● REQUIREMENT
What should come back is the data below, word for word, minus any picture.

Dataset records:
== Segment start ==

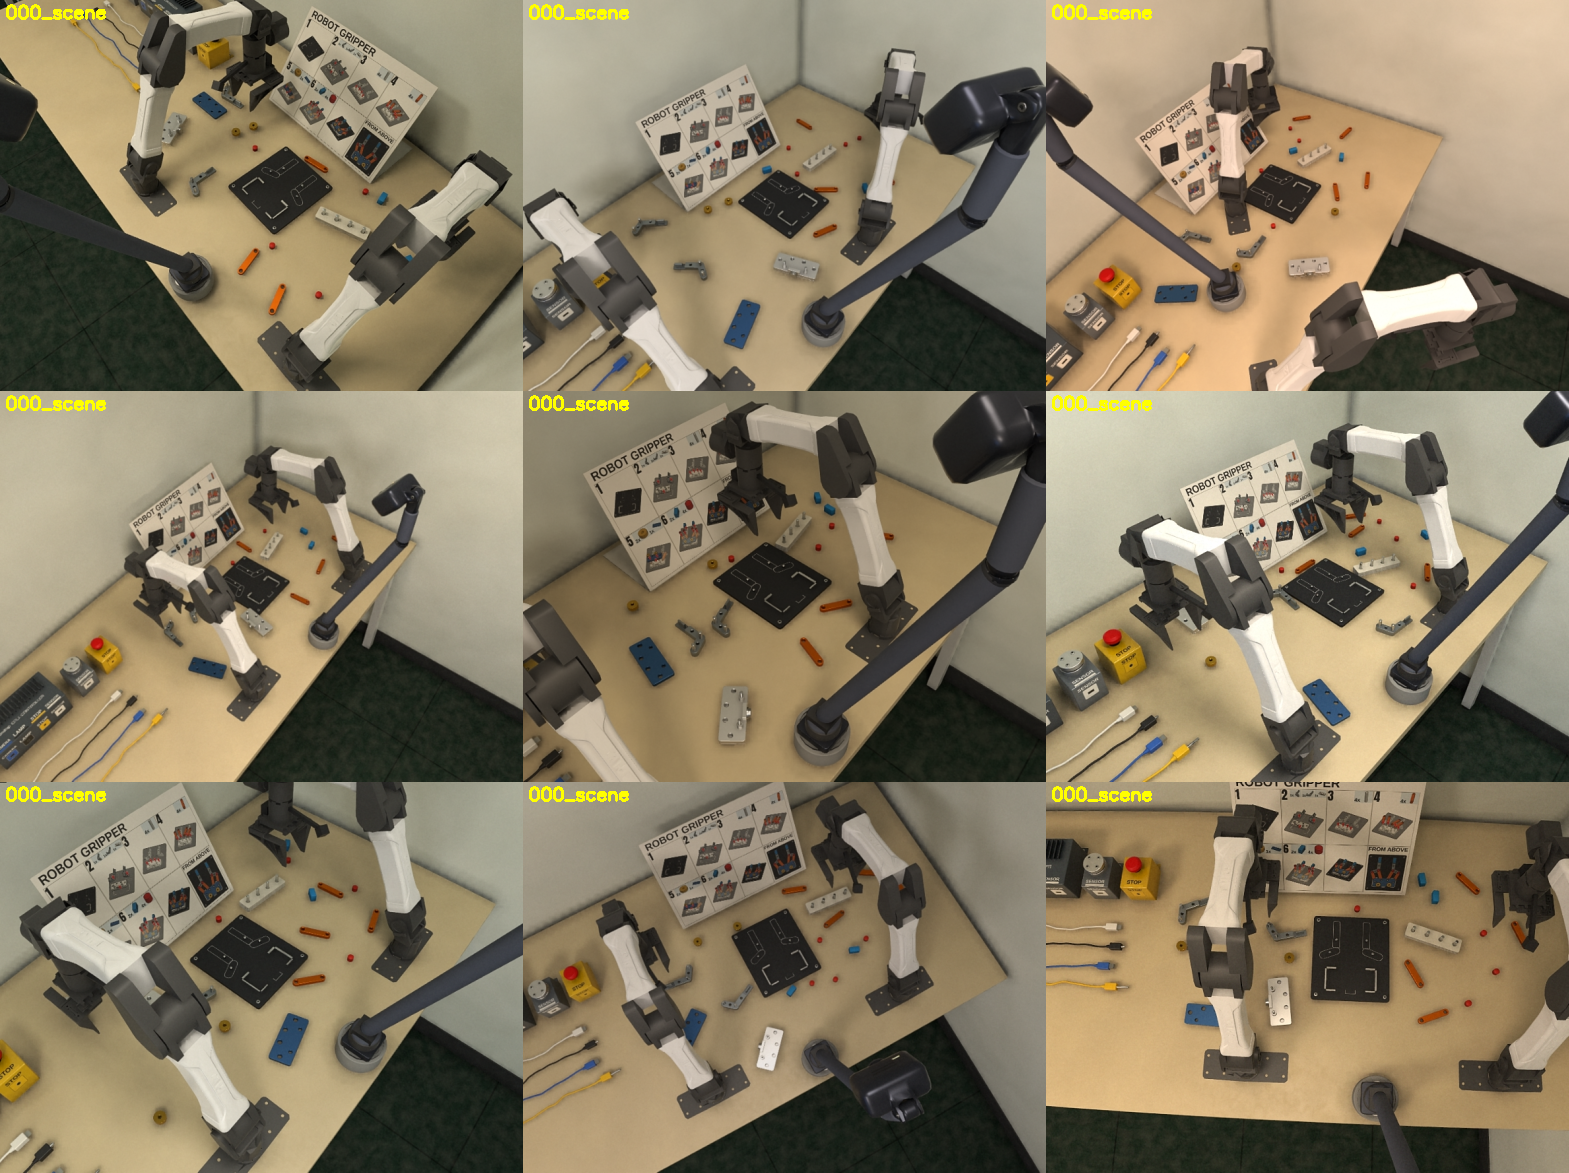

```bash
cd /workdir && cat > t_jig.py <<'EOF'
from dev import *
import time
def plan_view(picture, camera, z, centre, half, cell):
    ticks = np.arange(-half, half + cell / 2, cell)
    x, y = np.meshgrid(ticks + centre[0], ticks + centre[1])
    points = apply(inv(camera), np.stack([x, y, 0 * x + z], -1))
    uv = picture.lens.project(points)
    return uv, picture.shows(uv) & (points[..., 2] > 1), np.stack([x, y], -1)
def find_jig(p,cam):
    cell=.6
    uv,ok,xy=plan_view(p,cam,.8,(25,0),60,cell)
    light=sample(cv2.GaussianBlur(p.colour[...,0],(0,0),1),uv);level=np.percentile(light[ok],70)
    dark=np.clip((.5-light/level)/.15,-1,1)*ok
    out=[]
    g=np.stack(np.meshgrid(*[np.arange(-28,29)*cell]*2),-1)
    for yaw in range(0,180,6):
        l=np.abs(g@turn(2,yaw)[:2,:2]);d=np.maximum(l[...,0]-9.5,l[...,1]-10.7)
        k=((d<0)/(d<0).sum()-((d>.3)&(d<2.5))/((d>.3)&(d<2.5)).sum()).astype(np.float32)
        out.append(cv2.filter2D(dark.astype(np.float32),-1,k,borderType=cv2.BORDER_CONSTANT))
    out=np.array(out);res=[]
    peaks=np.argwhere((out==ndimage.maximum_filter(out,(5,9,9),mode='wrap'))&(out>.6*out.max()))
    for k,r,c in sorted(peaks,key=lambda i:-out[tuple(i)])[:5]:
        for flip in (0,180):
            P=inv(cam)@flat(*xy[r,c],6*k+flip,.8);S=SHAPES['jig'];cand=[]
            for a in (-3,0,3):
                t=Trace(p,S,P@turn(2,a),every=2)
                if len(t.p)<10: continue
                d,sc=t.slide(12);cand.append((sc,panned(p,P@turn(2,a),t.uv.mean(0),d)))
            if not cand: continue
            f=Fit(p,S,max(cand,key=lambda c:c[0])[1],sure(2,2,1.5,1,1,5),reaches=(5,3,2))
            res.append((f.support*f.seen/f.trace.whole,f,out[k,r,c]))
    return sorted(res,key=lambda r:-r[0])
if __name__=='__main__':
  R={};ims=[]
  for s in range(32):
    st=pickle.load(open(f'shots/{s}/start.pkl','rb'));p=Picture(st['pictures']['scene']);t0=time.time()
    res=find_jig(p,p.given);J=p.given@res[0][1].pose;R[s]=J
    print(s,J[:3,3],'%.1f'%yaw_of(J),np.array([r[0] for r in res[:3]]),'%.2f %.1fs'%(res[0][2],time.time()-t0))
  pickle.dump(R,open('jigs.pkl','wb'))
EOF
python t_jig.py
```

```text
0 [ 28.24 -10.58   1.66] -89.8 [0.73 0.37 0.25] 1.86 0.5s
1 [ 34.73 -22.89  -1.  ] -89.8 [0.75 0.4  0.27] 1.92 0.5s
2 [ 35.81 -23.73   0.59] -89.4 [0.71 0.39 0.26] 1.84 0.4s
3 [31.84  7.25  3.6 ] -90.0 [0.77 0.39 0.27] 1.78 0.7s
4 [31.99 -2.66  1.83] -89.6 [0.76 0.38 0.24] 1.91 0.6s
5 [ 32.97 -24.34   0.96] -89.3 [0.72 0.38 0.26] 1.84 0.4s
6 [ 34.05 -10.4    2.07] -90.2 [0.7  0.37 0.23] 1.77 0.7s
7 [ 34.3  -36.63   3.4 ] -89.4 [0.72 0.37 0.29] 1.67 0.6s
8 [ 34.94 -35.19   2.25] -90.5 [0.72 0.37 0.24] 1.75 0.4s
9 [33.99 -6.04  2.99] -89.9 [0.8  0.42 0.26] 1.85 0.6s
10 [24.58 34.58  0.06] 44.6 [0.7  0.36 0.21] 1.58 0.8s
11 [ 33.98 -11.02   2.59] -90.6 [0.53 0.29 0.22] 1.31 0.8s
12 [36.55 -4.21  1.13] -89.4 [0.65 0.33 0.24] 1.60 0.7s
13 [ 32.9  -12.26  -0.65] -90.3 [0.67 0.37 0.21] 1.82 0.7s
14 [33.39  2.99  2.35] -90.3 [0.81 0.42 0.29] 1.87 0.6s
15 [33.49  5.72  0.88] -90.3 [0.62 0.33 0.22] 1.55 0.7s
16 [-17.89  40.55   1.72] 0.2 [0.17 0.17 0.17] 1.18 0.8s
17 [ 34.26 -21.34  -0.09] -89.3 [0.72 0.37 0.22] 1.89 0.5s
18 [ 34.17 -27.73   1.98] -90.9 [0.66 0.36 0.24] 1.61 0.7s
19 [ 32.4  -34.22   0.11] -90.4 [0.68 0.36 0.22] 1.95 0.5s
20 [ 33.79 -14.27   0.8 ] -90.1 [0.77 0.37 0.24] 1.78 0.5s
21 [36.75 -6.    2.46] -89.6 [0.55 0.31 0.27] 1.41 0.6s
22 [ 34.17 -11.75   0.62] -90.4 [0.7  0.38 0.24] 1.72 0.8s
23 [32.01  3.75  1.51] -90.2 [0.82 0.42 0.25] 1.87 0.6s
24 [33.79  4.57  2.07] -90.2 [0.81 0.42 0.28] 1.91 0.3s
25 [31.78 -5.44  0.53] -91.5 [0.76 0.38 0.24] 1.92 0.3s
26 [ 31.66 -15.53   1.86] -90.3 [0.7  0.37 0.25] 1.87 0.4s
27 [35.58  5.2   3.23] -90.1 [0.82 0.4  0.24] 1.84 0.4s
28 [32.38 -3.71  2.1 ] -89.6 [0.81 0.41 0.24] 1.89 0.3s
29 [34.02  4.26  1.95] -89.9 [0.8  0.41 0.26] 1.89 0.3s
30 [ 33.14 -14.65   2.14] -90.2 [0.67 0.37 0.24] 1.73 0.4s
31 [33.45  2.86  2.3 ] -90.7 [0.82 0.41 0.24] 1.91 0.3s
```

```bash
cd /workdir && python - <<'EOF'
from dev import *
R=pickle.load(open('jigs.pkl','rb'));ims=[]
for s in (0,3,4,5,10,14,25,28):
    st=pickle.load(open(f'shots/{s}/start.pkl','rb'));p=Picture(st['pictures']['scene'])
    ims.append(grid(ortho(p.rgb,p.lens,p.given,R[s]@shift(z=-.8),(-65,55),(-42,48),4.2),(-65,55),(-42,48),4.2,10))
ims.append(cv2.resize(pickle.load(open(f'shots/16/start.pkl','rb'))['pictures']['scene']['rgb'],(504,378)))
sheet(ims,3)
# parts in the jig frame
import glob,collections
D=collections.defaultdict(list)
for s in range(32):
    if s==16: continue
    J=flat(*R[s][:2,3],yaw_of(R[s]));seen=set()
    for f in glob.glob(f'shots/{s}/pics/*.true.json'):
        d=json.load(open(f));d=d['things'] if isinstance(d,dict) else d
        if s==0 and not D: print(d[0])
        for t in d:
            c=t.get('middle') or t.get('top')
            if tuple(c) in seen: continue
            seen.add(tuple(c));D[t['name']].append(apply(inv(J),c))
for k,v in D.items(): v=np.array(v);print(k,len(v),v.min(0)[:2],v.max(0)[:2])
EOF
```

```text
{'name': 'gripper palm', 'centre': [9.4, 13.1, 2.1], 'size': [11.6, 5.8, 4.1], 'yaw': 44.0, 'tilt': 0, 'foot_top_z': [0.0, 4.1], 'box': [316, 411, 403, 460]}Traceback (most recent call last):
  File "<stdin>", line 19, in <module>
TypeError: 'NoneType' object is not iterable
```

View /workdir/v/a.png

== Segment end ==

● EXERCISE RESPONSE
```bash
cd /workdir && cat > t_jig.py <<'EOF'
from dev import *
import time
def plan_view(picture, camera, z, centre, half, cell):
    ticks = np.arange(-half, half + cell / 2, cell)
    x, y = np.meshgrid(ticks + centre[0], ticks + centre[1])
    points = apply(inv(camera), np.stack([x, y, 0 * x + z], -1))
    uv = picture.lens.project(points)
    return uv, picture.shows(uv) & (points[..., 2] > 1), np.stack([x, y], -1)
def find_jig(p,cam):
    cell=.6
    uv,ok,xy=plan_view(p,cam,.8,(25,0),60,cell)
    light=sample(cv2.GaussianBlur(p.colour[...,0],(0,0),1),uv);level=np.percentile(light[ok],70)
    dark=np.clip((.5-light/level)/.15,-1,1)*ok
    out=[]
    g=np.stack(np.meshgrid(*[np.arange(-28,29)*cell]*2),-1)
    for yaw in range(0,180,6):
        l=np.abs(g@turn(2,yaw)[:2,:2]);d=np.maximum(l[...,0]-9.5,l[...,1]-10.7)
        k=((d<0)/(d<0).sum()-((d>.3)&(d<2.5))/((d>.3)&(d<2.5)).sum()).astype(np.float32)
        out.append(cv2.filter2D(dark.astype(np.float32),-1,k,borderType=cv2.BORDER_CONSTANT))
    out=np.array(out);res=[]
    peaks=np.argwhere((out==ndimage.maximum_filter(out,(5,9,9),mode='wrap'))&(out>.6*out.max()))
    for k,r,c in sorted(peaks,key=lambda i:-out[tuple(i)])[:5]:
        for flip in (0,180):
            P=inv(cam)@flat(*xy[r,c],6*k+flip,.8);S=SHAPES['jig'];cand=[]
            for a in (-3,0,3):
                t=Trace(p,S,P@turn(2,a),every=2)
                if len(t.p)<10: continue
                d,sc=t.slide(12);cand.append((sc,panned(p,P@turn(2,a),t.uv.mean(0),d)))
            if not cand: continue
            f=Fit(p,S,max(cand,key=lambda c:c[0])[1],sure(2,2,1.5,1,1,5),reaches=(5,3,2))
            res.append((f.support*f.seen/f.trace.whole,f,out[k,r,c]))
    return sorted(res,key=lambda r:-r[0])
if __name__=='__main__':
  R={};ims=[]
  for s in range(32):
    st=pickle.load(open(f'shots/{s}/start.pkl','rb'));p=Picture(st['pictures']['scene']);t0=time.time()
    res=find_jig(p,p.given);J=p.given@res[0][1].pose;R[s]=J
    print(s,J[:3,3],'%.1f'%yaw_of(J),np.array([r[0] for r in res[:3]]),'%.2f %.1fs'%(res[0][2],time.time()-t0))
  pickle.dump(R,open('jigs.pkl','wb'))
EOF
python t_jig.py
```

```text
0 [ 28.24 -10.58   1.66] -89.8 [0.73 0.37 0.25] 1.86 0.5s
1 [ 34.73 -22.89  -1.  ] -89.8 [0.75 0.4  0.27] 1.92 0.5s
2 [ 35.81 -23.73   0.59] -89.4 [0.71 0.39 0.26] 1.84 0.4s
3 [31.84  7.25  3.6 ] -90.0 [0.77 0.39 0.27] 1.78 0.7s
4 [31.99 -2.66  1.83] -89.6 [0.76 0.38 0.24] 1.91 0.6s
5 [ 32.97 -24.34   0.96] -89.3 [0.72 0.38 0.26] 1.84 0.4s
6 [ 34.05 -10.4    2.07] -90.2 [0.7  0.37 0.23] 1.77 0.7s
7 [ 34.3  -36.63   3.4 ] -89.4 [0.72 0.37 0.29] 1.67 0.6s
8 [ 34.94 -35.19   2.25] -90.5 [0.72 0.37 0.24] 1.75 0.4s
9 [33.99 -6.04  2.99] -89.9 [0.8  0.42 0.26] 1.85 0.6s
10 [24.58 34.58  0.06] 44.6 [0.7  0.36 0.21] 1.58 0.8s
11 [ 33.98 -11.02   2.59] -90.6 [0.53 0.29 0.22] 1.31 0.8s
12 [36.55 -4.21  1.13] -89.4 [0.65 0.33 0.24] 1.60 0.7s
13 [ 32.9  -12.26  -0.65] -90.3 [0.67 0.37 0.21] 1.82 0.7s
14 [33.39  2.99  2.35] -90.3 [0.81 0.42 0.29] 1.87 0.6s
15 [33.49  5.72  0.88] -90.3 [0.62 0.33 0.22] 1.55 0.7s
16 [-17.89  40.55   1.72] 0.2 [0.17 0.17 0.17] 1.18 0.8s
17 [ 34.26 -21.34  -0.09] -89.3 [0.72 0.37 0.22] 1.89 0.5s
18 [ 34.17 -27.73   1.98] -90.9 [0.66 0.36 0.24] 1.61 0.7s
19 [ 32.4  -34.22   0.11] -90.4 [0.68 0.36 0.22] 1.95 0.5s
20 [ 33.79 -14.27   0.8 ] -90.1 [0.77 0.37 0.24] 1.78 0.5s
21 [36.75 -6.    2.46] -89.6 [0.55 0.31 0.27] 1.41 0.6s
22 [ 34.17 -11.75   0.62] -90.4 [0.7  0.38 0.24] 1.72 0.8s
23 [32.01  3.75  1.51] -90.2 [0.82 0.42 0.25] 1.87 0.6s
24 [33.79  4.57  2.07] -90.2 [0.81 0.42 0.28] 1.91 0.3s
25 [31.78 -5.44  0.53] -91.5 [0.76 0.38 0.24] 1.92 0.3s
26 [ 31.66 -15.53   1.86] -90.3 [0.7  0.37 0.25] 1.87 0.4s
27 [35.58  5.2   3.23] -90.1 [0.82 0.4  0.24] 1.84 0.4s
28 [32.38 -3.71  2.1 ] -89.6 [0.81 0.41 0.24] 1.89 0.3s
29 [34.02  4.26  1.95] -89.9 [0.8  0.41 0.26] 1.89 0.3s
30 [ 33.14 -14.65   2.14] -90.2 [0.67 0.37 0.24] 1.73 0.4s
31 [33.45  2.86  2.3 ] -90.7 [0.82 0.41 0.24] 1.91 0.3s
```

```bash
cd /workdir && python - <<'EOF'
from dev import *
R=pickle.load(open('jigs.pkl','rb'));ims=[]
for s in (0,3,4,5,10,14,25,28):
    st=pickle.load(open(f'shots/{s}/start.pkl','rb'));p=Picture(st['pictures']['scene'])
    ims.append(grid(ortho(p.rgb,p.lens,p.given,R[s]@shift(z=-.8),(-65,55),(-42,48),4.2),(-65,55),(-42,48),4.2,10))
ims.append(cv2.resize(pickle.load(open(f'shots/16/start.pkl','rb'))['pictures']['scene']['rgb'],(504,378)))
sheet(ims,3)
# parts in the jig frame
import glob,collections
D=collections.defaultdict(list)
for s in range(32):
    if s==16: continue
    J=flat(*R[s][:2,3],yaw_of(R[s]));seen=set()
    for f in glob.glob(f'shots/{s}/pics/*.true.json'):
        d=json.load(open(f));d=d['things'] if isinstance(d,dict) else d
        if s==0 and not D: print(d[0])
        for t in d:
            c=t.get('middle') or t.get('top')
            if tuple(c) in seen: continue
            seen.add(tuple(c));D[t['name']].append(apply(inv(J),c))
for k,v in D.items(): v=np.array(v);print(k,len(v),v.min(0)[:2],v.max(0)[:2])
EOF
```

```text
{'name': 'gripper palm', 'centre': [9.4, 13.1, 2.1], 'size': [11.6, 5.8, 4.1], 'yaw': 44.0, 'tilt': 0, 'foot_top_z': [0.0, 4.1], 'box': [316, 411, 403, 460]}Traceback (most recent call last):
  File "<stdin>", line 19, in <module>
TypeError: 'NoneType' object is not iterable
```

View /workdir/v/a.png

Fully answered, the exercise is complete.